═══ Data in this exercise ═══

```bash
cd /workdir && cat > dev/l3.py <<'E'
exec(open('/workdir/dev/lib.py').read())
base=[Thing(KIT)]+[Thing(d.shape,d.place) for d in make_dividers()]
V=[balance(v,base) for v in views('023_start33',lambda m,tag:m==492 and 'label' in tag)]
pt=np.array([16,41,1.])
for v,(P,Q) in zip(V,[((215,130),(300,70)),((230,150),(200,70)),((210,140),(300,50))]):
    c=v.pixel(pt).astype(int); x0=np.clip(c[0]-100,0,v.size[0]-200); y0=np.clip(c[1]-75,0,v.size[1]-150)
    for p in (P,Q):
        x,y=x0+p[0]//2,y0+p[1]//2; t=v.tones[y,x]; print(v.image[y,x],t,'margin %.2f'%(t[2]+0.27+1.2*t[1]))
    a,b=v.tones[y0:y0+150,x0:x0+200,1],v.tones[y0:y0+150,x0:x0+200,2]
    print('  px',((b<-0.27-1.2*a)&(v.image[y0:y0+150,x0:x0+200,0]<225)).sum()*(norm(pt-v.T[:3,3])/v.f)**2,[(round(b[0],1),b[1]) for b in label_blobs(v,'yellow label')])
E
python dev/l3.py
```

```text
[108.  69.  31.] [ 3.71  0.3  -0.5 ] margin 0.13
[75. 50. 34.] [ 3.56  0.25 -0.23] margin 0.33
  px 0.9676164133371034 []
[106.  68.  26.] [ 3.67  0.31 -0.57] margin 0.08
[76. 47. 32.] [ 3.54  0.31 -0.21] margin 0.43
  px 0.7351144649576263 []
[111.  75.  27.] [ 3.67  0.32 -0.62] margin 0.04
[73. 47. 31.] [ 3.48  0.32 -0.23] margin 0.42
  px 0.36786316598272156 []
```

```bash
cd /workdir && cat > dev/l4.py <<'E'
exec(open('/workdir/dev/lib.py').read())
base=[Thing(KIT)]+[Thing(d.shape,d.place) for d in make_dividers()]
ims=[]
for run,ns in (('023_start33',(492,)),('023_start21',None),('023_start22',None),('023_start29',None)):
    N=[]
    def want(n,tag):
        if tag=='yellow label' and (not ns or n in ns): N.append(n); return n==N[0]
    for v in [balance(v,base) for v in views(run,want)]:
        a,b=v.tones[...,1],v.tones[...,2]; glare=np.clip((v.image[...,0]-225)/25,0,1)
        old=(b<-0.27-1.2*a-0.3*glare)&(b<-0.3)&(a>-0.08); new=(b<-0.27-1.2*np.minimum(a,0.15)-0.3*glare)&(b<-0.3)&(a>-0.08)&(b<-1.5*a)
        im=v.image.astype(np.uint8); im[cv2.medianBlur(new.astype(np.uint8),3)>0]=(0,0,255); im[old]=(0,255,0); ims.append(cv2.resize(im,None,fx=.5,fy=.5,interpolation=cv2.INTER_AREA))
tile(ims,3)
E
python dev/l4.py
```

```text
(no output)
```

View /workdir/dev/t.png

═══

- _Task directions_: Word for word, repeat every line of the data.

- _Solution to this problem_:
```bash
cd /workdir && cat > dev/l3.py <<'E'
exec(open('/workdir/dev/lib.py').read())
base=[Thing(KIT)]+[Thing(d.shape,d.place) for d in make_dividers()]
V=[balance(v,base) for v in views('023_start33',lambda m,tag:m==492 and 'label' in tag)]
pt=np.array([16,41,1.])
for v,(P,Q) in zip(V,[((215,130),(300,70)),((230,150),(200,70)),((210,140),(300,50))]):
    c=v.pixel(pt).astype(int); x0=np.clip(c[0]-100,0,v.size[0]-200); y0=np.clip(c[1]-75,0,v.size[1]-150)
    for p in (P,Q):
        x,y=x0+p[0]//2,y0+p[1]//2; t=v.tones[y,x]; print(v.image[y,x],t,'margin %.2f'%(t[2]+0.27+1.2*t[1]))
    a,b=v.tones[y0:y0+150,x0:x0+200,1],v.tones[y0:y0+150,x0:x0+200,2]
    print('  px',((b<-0.27-1.2*a)&(v.image[y0:y0+150,x0:x0+200,0]<225)).sum()*(norm(pt-v.T[:3,3])/v.f)**2,[(round(b[0],1),b[1]) for b in label_blobs(v,'yellow label')])
E
python dev/l3.py
```

```text
[108.  69.  31.] [ 3.71  0.3  -0.5 ] margin 0.13
[75. 50. 34.] [ 3.56  0.25 -0.23] margin 0.33
  px 0.9676164133371034 []
[106.  68.  26.] [ 3.67  0.31 -0.57] margin 0.08
[76. 47. 32.] [ 3.54  0.31 -0.21] margin 0.43
  px 0.7351144649576263 []
[111.  75.  27.] [ 3.67  0.32 -0.62] margin 0.04
[73. 47. 31.] [ 3.48  0.32 -0.23] margin 0.42
  px 0.36786316598272156 []
```

```bash
cd /workdir && cat > dev/l4.py <<'E'
exec(open('/workdir/dev/lib.py').read())
base=[Thing(KIT)]+[Thing(d.shape,d.place) for d in make_dividers()]
ims=[]
for run,ns in (('023_start33',(492,)),('023_start21',None),('023_start22',None),('023_start29',None)):
    N=[]
    def want(n,tag):
        if tag=='yellow label' and (not ns or n in ns): N.append(n); return n==N[0]
    for v in [balance(v,base) for v in views(run,want)]:
        a,b=v.tones[...,1],v.tones[...,2]; glare=np.clip((v.image[...,0]-225)/25,0,1)
        old=(b<-0.27-1.2*a-0.3*glare)&(b<-0.3)&(a>-0.08); new=(b<-0.27-1.2*np.minimum(a,0.15)-0.3*glare)&(b<-0.3)&(a>-0.08)&(b<-1.5*a)
        im=v.image.astype(np.uint8); im[cv2.medianBlur(new.astype(np.uint8),3)>0]=(0,0,255); im[old]=(0,255,0); ims.append(cv2.resize(im,None,fx=.5,fy=.5,interpolation=cv2.INTER_AREA))
tile(ims,3)
E
python dev/l4.py
```

```text
(no output)
```

View /workdir/dev/t.png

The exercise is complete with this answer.